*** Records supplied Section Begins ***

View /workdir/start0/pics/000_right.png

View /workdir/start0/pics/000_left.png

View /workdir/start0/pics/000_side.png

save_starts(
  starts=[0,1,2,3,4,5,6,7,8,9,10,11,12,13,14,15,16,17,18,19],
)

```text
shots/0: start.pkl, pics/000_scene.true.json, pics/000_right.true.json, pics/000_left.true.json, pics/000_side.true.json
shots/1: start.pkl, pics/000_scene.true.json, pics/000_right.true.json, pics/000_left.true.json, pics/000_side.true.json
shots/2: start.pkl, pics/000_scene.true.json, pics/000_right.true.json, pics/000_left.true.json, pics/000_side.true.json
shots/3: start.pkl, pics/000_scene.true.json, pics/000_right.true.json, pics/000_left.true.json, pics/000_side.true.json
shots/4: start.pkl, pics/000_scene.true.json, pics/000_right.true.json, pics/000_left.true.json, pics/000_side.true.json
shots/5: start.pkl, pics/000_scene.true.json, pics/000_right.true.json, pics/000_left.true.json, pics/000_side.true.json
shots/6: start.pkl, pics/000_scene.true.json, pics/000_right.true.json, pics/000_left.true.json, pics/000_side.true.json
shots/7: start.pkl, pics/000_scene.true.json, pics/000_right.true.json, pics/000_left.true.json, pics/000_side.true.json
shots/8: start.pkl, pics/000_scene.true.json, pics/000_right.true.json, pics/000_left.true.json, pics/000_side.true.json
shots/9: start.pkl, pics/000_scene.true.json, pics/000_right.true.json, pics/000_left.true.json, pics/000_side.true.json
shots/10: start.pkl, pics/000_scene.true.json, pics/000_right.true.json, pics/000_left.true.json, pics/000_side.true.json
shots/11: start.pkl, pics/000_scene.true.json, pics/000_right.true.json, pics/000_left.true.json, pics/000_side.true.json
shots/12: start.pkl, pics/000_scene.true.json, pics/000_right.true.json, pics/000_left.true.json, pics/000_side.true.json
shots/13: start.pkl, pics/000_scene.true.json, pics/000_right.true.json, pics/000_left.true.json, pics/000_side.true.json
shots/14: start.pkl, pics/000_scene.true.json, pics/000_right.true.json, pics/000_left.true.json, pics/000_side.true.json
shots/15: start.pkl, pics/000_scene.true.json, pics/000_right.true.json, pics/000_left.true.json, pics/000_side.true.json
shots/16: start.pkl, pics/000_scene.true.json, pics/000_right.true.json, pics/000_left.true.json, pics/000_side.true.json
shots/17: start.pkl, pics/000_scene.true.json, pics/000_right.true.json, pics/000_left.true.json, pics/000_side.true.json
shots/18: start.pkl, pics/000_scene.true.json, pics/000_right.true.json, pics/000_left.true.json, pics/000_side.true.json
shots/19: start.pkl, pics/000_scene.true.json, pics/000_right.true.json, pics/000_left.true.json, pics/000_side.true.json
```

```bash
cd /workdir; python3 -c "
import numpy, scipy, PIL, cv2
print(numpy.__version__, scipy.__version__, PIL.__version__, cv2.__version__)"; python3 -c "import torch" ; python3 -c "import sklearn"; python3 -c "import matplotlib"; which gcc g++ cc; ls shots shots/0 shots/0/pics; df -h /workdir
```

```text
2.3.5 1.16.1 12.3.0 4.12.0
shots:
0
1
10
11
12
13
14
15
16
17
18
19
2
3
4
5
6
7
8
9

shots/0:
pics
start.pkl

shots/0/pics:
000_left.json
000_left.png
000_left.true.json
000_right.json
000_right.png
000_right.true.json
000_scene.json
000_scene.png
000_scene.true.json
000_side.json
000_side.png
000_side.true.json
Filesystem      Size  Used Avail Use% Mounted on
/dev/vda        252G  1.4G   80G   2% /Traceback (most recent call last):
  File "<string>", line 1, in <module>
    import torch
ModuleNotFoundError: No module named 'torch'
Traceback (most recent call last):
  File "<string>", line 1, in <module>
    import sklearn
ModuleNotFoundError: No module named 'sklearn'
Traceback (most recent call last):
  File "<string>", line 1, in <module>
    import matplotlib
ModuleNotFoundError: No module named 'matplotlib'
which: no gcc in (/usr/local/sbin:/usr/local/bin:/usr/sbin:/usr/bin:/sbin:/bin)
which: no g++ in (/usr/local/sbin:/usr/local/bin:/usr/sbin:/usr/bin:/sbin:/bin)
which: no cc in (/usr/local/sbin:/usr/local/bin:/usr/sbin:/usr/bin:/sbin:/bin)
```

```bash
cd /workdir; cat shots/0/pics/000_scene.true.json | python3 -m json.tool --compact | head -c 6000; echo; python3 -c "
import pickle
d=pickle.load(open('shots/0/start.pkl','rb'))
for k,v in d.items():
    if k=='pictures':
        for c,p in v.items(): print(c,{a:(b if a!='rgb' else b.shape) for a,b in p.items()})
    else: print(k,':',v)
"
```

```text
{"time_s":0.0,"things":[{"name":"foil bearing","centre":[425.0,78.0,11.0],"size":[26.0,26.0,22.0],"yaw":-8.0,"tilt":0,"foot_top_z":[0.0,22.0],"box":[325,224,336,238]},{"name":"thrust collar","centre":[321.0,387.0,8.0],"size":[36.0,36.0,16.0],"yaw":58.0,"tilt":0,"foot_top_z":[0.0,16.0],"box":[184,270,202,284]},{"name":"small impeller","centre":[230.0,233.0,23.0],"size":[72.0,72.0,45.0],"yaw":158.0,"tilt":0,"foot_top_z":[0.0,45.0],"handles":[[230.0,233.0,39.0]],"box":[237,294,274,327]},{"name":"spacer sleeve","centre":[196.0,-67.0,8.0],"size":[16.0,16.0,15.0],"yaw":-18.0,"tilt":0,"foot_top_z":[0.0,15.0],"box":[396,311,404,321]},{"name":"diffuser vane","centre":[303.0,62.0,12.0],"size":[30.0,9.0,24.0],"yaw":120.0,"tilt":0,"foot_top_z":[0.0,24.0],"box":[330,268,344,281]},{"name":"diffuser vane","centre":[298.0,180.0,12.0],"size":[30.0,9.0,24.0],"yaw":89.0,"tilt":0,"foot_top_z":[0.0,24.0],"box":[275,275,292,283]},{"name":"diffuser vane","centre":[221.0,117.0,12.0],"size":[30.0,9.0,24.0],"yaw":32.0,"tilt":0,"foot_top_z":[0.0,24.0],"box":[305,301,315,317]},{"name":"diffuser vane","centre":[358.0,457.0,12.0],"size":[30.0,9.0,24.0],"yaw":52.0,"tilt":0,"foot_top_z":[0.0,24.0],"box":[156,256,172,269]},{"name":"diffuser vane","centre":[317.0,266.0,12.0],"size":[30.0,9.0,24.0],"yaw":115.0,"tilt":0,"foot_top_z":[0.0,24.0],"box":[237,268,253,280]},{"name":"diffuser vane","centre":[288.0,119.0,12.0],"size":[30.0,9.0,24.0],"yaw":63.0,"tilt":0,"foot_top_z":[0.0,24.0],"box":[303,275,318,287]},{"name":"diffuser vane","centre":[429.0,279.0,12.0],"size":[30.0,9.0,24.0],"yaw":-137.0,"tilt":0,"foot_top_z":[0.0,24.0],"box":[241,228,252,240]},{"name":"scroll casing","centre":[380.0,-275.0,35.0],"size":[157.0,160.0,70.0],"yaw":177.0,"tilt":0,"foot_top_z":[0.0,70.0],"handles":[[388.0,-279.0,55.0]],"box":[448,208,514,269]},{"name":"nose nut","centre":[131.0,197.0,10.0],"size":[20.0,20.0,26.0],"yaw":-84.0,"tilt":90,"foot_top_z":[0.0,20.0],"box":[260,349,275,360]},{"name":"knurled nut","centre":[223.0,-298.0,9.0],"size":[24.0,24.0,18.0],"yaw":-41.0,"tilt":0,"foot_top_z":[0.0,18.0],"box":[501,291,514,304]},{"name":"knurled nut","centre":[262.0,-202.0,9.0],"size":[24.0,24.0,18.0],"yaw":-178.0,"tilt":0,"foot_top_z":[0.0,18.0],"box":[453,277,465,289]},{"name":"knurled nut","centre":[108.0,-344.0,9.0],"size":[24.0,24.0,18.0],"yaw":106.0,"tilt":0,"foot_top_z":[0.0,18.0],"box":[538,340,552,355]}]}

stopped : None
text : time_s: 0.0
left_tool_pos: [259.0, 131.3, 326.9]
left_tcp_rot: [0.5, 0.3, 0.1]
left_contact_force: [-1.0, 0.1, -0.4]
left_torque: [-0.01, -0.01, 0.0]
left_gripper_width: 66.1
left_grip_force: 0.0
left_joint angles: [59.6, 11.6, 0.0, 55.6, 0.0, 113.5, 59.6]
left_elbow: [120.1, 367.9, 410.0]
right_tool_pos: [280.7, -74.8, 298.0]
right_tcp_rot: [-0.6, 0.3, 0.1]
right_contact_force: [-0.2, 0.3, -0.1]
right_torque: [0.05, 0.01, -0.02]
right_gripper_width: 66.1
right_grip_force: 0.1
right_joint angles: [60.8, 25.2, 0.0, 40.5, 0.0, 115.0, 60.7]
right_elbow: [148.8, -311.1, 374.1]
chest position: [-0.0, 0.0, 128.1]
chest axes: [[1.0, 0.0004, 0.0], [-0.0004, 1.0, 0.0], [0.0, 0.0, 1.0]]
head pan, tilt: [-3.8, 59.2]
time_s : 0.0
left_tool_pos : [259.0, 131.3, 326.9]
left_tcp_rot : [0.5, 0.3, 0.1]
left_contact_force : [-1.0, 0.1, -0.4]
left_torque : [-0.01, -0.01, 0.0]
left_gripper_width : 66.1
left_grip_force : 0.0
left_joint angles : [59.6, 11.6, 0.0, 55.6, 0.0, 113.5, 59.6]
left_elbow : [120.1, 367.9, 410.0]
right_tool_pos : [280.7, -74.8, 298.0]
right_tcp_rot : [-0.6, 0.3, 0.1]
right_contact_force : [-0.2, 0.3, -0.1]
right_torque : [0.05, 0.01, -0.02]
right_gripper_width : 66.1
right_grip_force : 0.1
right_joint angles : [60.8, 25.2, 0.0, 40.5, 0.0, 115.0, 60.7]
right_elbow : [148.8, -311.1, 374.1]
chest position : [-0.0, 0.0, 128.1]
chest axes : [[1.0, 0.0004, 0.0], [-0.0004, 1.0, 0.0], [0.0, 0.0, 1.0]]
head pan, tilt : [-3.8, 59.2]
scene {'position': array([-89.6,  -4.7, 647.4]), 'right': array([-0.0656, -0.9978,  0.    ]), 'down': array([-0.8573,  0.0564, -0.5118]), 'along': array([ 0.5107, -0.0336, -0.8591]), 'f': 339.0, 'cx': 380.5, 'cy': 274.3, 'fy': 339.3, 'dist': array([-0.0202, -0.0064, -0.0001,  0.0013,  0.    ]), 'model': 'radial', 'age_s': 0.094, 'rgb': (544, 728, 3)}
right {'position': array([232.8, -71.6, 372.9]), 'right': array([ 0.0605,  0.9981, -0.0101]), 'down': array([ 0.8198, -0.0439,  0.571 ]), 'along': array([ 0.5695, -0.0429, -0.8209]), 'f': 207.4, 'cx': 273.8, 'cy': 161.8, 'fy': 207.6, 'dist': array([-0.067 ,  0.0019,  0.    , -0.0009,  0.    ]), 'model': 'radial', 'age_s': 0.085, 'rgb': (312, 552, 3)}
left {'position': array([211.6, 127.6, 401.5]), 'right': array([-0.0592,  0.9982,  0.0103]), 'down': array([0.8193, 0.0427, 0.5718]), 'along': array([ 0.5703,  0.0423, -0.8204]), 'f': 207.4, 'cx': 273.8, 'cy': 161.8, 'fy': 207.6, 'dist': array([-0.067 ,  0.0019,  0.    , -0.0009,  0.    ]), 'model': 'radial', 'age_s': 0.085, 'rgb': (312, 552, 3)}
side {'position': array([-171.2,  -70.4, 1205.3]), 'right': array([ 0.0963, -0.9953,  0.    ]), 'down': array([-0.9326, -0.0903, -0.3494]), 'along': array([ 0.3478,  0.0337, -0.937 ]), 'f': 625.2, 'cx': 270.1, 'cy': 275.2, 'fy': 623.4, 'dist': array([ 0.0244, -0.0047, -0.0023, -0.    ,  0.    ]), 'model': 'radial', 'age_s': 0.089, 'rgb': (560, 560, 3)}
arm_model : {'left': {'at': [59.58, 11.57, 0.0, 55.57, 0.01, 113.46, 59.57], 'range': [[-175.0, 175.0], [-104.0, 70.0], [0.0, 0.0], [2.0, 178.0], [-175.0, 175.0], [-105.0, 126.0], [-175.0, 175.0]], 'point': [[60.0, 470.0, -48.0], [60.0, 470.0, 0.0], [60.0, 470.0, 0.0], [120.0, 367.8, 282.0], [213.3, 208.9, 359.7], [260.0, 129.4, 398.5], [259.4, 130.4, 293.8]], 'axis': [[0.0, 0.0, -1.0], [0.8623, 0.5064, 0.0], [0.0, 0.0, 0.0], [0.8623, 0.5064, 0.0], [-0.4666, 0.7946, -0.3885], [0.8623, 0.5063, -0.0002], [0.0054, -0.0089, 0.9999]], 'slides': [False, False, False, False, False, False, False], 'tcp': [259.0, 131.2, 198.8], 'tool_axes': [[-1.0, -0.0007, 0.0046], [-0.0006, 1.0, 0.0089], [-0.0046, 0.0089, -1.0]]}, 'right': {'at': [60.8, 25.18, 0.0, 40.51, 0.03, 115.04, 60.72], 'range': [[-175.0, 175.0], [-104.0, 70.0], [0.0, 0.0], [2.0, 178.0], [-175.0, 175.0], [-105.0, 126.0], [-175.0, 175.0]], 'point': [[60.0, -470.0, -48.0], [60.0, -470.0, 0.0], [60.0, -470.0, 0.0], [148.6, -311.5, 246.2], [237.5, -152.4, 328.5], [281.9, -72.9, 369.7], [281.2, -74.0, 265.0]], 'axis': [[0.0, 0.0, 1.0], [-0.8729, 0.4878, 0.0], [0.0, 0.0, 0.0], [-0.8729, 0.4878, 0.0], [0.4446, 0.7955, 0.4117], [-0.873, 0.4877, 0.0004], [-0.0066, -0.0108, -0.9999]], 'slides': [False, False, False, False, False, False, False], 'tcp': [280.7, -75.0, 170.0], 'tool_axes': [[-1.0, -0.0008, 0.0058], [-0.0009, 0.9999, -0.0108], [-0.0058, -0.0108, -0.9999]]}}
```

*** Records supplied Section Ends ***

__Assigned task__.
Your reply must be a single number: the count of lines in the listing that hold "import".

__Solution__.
6